Пит Сэндз обратился к детишкам:
— А ну-ка, припомните, вы не видели безрукого безногого калеку в тележке, которую тащит корова? Его нельзя не запомнить! Он должен был проезжать тут вчера, перед самым вечером. Ну, вспомнили?
Он внимательно вглядывался в ребячьи лица, пытаясь угадать, не скрывают ли они чего-нибудь. Не исключено, что они сознательно не хотят говорить о Тиборе. Кто их знает, может, они его убили!
— Если расскажете, получите хороший подарок, — продолжил Пит, засовывая руку в карман своего пиджака. — Глядите! Настоящая твердая карамель из настоящего белого сахара.
Он протянул длинную конфету стайке окруживших его ребят, но ни один из них не принял подарок от чужака. Негритята внимательно смотрели на него — снизу вверх, словно пытались уловить скрытые намерения незнакомого дяди.

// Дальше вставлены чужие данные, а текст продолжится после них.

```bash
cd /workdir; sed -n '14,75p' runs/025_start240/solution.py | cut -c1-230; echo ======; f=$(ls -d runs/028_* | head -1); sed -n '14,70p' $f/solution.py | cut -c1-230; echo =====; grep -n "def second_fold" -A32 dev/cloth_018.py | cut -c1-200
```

Однако самый маленький негритенок не утерпел в конце концов и протянул руку к конфете. Стоило Питу отдать вожделенную карамелину, как мальчуган быстро попятился назад и спрятался за спинами товарищей. Вот так — ни информации, ни конфеты.
— Я ваш друг, — сказал Пит, возбужденно взмахнув руками. — Я ищу этого калеку, чтобы оказать ему помощь. Тут в округе неспокойно — его могут остановить, отобрать тележку. Корова может споткнуться и упасть и вывернуть его на землю… Вы только представьте, как он лежит у дороги — один-одинешенек — и умирает медленной смертью!
Некоторые из темнокожих мальчишек заулыбались.
— А мы знаем, кто вы такой, — сказал один из них. — Вы пащенок старикашки Абернати. Вы верите в Ветхого Господа. А вот тот калека, он учил нас катехизису!
— Он проповедовал вам Господа Гнева?
— И вам бы в него следовало верить, — сказал другой мальчик. — Здесь царство Его, а не того недотепы с креста.
— Это вы так думаете. Точнее, это вам взрослые внушают, — сказал Пит. — Я же думаю иначе. Я общаюсь с тем, кого вы называете Ветхим Богом, уже много лет. Я его хорошо знаю. Он вовсе не недотепа.
— Но вашему Богу было слабо устроить классную войну! — сказал тот же мальчик с насмешливой ухмылкой.